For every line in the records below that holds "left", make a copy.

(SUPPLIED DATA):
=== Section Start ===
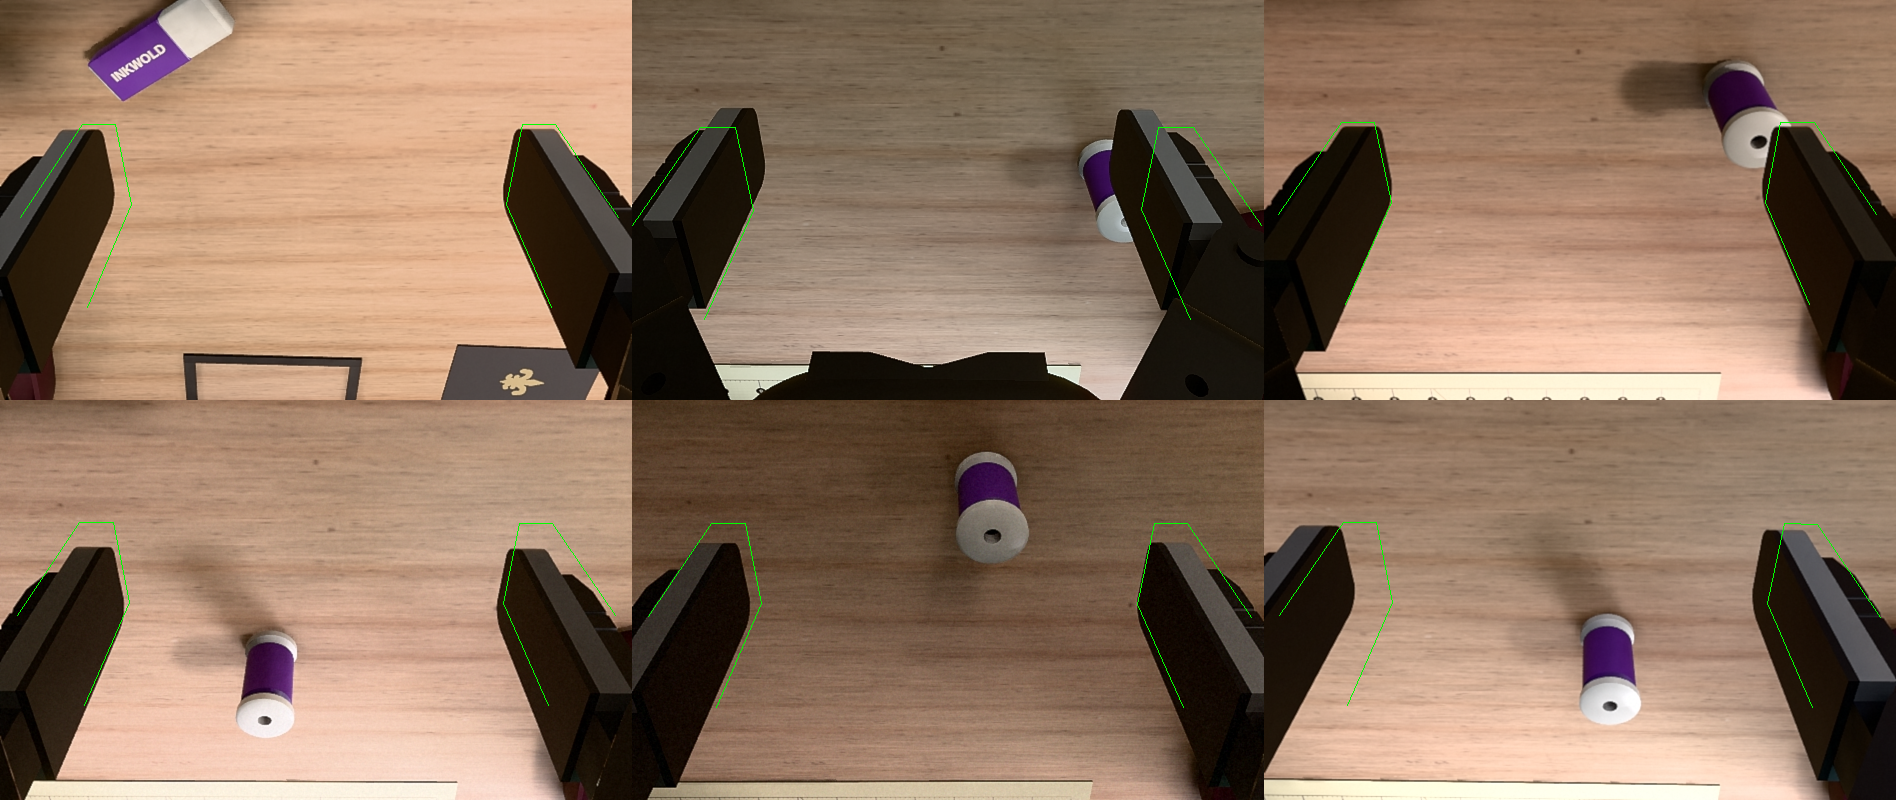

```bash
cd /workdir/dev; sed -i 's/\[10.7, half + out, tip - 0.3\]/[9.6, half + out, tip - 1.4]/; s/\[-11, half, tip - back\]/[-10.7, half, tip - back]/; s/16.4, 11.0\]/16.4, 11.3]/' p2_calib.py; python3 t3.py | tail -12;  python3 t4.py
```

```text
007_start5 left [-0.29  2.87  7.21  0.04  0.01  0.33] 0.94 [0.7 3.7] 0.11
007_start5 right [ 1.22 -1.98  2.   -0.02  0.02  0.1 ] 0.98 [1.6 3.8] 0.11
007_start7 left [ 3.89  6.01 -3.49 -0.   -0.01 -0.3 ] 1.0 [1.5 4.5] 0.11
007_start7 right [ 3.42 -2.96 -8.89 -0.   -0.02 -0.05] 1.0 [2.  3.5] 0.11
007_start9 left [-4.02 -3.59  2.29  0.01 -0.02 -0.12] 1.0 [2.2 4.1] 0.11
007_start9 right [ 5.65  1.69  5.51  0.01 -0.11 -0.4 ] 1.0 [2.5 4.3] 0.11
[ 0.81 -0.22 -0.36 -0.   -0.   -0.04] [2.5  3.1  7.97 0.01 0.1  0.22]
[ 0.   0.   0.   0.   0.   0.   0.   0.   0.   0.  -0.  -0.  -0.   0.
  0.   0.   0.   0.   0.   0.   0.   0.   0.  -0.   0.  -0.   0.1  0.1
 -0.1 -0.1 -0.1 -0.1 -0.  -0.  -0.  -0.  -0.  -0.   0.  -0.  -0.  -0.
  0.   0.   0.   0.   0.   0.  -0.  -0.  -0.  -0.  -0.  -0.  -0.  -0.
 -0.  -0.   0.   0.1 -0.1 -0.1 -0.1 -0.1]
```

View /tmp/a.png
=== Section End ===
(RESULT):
007_start5 left [-0.29  2.87  7.21  0.04  0.01  0.33] 0.94 [0.7 3.7] 0.11
007_start7 left [ 3.89  6.01 -3.49 -0.   -0.01 -0.3 ] 1.0 [1.5 4.5] 0.11
007_start9 left [-4.02 -3.59  2.29  0.01 -0.02 -0.12] 1.0 [2.2 4.1] 0.11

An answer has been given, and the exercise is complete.